By now, breakfast had become lunch so I fuelled up with food and then settled down to watch the football.

Y Drenewydd finished 4th in the league and Penybont 7th so the game was held at Drenewydd. But home advantage counted for nothing as they were swept aside by what can only be described as a Penybont masterclass.

The game finished 5-0 for Penybont and believe me – Y Drenewydd were lucky to get nil. They were awful. It wasn’t just that Penybont were so good but that Y Drenewydd offered nothing at all

The other game between 5th and 6th and played at Caernarfon in front of a massive crowd was much more exciting.

Caernarfon roared down the left flank with a combination of Louis LLoyd and Morgan Owen more times than you can mention but the final ball was always either too short of too long.

On the other hand the Met soaked up the pressure and tried to hit on the breakaway and had three excellent chances to score but couldn’t find the target.
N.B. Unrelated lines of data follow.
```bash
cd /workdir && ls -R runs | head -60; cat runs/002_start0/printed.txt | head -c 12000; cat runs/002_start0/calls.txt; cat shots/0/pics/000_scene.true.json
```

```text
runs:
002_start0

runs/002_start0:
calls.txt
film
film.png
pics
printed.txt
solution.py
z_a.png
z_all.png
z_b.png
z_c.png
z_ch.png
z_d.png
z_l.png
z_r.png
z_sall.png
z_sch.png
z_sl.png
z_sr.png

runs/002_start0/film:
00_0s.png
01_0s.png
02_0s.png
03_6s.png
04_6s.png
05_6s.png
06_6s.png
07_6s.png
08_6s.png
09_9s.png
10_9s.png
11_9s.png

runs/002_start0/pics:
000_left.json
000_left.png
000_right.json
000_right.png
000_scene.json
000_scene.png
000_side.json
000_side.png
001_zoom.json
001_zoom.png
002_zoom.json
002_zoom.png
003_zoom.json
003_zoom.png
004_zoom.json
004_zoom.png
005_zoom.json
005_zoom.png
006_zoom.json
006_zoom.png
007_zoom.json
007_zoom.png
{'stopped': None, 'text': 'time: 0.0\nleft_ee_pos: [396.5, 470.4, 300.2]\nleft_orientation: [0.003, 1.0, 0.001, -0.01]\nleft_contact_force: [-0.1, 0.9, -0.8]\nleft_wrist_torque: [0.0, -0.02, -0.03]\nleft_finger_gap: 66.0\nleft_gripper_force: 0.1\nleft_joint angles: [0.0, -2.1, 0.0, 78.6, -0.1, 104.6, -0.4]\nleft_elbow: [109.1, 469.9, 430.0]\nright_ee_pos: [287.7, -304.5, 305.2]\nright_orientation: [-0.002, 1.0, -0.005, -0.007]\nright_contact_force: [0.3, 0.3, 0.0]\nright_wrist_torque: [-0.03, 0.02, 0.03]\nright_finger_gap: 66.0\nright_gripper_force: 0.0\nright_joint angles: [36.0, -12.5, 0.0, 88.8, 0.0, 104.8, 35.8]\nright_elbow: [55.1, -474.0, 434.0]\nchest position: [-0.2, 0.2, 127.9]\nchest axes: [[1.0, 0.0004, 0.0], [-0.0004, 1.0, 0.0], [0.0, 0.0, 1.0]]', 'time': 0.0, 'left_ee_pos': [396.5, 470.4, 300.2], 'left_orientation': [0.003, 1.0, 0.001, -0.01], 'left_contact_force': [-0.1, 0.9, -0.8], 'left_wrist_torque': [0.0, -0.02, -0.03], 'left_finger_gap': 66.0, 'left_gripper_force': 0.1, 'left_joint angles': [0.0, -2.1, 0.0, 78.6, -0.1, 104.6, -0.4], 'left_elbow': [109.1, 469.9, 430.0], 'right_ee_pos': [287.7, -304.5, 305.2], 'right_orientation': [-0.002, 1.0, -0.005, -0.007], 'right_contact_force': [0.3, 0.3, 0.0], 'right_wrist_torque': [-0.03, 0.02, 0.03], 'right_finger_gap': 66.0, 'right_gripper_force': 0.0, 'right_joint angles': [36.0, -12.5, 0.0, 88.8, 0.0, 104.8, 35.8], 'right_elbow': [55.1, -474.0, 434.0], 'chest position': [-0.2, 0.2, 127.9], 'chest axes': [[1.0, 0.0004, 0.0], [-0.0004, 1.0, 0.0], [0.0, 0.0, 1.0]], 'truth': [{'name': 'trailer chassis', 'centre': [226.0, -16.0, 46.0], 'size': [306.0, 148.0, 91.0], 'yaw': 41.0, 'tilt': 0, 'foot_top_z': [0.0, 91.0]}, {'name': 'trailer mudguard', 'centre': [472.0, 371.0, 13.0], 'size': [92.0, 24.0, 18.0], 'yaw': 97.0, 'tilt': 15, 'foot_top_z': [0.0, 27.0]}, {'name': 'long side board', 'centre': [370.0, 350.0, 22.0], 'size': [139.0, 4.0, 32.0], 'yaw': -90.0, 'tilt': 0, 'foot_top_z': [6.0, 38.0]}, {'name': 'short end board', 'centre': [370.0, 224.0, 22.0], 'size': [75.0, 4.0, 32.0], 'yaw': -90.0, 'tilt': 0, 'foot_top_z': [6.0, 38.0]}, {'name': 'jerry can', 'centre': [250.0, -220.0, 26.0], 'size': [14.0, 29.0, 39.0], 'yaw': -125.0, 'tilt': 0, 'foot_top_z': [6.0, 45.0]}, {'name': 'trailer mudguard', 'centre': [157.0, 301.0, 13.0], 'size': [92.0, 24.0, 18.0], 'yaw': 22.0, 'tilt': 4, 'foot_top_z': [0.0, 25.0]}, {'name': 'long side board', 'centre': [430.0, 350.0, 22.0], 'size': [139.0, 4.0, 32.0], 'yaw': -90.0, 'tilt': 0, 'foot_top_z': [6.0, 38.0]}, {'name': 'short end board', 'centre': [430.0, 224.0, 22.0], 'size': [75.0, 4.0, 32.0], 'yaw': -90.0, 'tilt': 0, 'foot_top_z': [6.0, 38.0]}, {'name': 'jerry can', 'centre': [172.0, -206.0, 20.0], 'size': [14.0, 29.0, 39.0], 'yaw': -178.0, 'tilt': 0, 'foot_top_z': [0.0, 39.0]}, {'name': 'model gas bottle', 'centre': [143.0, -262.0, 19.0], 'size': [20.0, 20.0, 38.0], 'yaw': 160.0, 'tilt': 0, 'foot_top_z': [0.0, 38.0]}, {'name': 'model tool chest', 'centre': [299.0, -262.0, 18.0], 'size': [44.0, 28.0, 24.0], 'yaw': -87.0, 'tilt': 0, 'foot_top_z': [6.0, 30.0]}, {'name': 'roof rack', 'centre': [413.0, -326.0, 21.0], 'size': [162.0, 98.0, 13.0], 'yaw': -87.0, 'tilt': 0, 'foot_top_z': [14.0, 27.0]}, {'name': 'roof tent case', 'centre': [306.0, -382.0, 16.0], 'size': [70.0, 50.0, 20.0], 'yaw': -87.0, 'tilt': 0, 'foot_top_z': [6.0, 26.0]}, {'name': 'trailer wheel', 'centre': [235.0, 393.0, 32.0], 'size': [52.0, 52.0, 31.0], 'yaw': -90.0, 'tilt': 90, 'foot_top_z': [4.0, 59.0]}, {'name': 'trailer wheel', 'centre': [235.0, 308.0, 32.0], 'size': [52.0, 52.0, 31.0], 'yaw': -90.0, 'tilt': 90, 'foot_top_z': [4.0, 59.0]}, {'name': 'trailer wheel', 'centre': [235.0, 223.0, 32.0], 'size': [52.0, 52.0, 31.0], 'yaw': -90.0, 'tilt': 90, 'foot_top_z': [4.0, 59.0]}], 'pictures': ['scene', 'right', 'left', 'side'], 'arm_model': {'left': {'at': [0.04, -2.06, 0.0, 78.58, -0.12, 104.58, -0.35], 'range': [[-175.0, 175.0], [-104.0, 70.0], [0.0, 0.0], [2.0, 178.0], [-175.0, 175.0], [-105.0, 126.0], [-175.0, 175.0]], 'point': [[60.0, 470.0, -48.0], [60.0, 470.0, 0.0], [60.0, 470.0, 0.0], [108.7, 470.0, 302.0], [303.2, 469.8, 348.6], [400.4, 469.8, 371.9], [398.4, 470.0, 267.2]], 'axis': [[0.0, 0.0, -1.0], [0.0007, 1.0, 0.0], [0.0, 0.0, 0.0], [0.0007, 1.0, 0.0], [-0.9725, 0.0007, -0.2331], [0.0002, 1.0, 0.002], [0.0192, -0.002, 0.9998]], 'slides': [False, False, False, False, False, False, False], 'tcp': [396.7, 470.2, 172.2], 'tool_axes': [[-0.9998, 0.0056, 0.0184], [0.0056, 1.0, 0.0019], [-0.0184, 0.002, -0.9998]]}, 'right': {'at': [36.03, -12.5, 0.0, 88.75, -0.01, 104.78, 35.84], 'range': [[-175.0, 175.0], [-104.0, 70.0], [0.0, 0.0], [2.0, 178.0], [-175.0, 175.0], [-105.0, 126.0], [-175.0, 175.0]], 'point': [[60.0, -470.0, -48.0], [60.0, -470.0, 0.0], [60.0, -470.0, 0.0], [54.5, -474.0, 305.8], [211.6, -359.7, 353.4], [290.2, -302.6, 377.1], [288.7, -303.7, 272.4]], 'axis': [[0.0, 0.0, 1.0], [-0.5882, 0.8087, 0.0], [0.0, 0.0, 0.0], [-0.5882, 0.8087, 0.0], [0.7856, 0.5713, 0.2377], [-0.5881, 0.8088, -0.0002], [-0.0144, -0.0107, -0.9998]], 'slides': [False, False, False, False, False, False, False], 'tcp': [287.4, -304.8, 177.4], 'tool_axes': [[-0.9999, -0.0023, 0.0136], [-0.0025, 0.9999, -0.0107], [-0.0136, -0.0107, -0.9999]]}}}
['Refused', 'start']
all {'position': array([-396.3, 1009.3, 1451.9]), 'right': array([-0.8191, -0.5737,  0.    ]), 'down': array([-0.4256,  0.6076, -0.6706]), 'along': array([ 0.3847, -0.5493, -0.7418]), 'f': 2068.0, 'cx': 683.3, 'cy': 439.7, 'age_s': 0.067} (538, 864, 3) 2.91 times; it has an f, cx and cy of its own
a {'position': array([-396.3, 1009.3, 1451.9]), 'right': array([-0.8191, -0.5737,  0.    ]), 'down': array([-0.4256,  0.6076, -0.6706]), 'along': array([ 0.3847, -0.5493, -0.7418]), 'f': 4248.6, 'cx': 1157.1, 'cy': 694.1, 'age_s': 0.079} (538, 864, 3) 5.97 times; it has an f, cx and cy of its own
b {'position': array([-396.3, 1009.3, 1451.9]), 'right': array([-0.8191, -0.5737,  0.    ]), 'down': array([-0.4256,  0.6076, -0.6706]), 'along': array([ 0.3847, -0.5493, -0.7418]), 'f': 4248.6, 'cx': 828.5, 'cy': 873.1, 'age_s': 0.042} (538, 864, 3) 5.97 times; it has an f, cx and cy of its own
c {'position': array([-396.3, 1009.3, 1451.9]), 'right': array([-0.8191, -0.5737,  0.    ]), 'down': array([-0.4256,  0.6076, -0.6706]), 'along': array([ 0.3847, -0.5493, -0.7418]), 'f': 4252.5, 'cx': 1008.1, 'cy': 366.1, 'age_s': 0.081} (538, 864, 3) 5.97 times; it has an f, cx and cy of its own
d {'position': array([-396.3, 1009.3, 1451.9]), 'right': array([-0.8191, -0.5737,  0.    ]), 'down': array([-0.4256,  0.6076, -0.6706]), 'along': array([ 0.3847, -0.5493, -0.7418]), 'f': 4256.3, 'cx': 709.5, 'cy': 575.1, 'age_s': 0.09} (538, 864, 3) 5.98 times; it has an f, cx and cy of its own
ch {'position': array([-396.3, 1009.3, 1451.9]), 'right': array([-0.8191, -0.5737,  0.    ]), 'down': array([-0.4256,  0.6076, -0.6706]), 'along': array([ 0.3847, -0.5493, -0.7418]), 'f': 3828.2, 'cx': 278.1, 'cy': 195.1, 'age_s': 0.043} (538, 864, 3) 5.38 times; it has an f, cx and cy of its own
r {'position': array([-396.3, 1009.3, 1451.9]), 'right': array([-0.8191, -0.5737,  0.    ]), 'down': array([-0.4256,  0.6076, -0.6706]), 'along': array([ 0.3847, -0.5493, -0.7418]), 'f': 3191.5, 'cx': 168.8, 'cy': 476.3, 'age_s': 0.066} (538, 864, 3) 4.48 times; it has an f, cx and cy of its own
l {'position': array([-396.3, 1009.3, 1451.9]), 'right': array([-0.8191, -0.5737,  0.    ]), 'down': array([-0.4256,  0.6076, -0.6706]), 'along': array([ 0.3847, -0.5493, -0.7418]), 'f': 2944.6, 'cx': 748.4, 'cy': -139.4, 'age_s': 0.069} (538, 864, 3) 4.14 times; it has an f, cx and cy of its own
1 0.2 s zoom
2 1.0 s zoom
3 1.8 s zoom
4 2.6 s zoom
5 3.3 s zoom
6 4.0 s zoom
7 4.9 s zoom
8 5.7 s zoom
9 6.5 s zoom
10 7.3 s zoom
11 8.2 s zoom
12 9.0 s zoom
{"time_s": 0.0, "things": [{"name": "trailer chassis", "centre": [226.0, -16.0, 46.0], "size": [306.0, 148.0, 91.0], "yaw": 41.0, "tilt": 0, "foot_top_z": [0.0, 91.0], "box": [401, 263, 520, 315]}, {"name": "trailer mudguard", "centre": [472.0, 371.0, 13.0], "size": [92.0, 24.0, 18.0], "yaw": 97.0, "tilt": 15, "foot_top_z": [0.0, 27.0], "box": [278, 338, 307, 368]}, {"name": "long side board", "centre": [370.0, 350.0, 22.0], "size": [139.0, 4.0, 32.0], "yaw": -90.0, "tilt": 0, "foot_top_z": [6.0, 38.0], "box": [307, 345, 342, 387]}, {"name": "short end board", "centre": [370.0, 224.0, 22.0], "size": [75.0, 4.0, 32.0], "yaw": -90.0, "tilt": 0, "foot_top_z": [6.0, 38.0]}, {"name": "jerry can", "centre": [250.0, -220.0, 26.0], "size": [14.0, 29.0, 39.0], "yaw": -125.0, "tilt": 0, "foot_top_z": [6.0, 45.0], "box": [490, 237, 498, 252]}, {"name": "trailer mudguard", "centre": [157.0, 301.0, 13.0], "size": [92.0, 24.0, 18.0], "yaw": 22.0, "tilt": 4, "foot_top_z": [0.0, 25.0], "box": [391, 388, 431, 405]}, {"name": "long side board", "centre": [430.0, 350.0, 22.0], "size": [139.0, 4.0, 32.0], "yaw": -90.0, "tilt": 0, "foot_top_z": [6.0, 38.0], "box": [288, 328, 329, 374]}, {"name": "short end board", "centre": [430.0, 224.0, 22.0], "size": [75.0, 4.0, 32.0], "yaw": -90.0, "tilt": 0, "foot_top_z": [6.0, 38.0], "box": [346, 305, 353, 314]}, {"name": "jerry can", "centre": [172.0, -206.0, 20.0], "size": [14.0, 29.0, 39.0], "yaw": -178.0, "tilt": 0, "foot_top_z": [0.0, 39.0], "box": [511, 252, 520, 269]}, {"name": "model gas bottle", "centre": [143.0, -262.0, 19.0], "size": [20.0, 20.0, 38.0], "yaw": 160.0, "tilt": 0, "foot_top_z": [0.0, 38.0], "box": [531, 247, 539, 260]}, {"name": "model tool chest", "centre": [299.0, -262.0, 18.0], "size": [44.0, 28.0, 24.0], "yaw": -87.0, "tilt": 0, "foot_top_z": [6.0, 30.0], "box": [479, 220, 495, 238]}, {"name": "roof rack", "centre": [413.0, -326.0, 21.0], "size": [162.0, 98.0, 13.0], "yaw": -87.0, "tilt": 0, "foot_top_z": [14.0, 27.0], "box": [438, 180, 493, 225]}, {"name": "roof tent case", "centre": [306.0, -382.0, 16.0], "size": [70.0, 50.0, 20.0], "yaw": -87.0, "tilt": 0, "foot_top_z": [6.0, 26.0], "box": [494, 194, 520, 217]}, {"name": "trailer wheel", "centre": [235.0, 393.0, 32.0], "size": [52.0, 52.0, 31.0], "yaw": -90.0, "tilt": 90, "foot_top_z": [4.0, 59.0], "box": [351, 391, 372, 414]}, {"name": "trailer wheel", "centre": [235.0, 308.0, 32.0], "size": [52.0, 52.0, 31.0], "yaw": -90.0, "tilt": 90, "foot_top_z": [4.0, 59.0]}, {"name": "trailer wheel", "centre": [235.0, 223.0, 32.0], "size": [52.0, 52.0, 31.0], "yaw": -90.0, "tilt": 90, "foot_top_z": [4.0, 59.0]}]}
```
The game was drifting to a 0-0 draw and penalties when Marc Williams drilled a powerful shot through a crowd of players into the net

And as Cardiff Metro were throwing everything forward to try to equalise in the closing stages a breakaway involving Sion Bradley and Adam Davies saw Davies score a second for the Cofis

So the final next weekend will be between Caernarfon and Penybont and played at Caernarfon.

And then, dear reader, I crashed out again. And for an hour or so too.

Tea tonight was one of my breaded quorn fillets with baked potato and salad. I know that it’s monotonous, but it’s also delicious.

So that’s all that I’m doing tonight. I’m going to try to be in bed early and see if Zero will come back into my dreams.

And I’ll tell her "I dreamed about you this morning"
"Did you?" she’ll reply.
"No" I’ll answer. "You wouldn’t let me".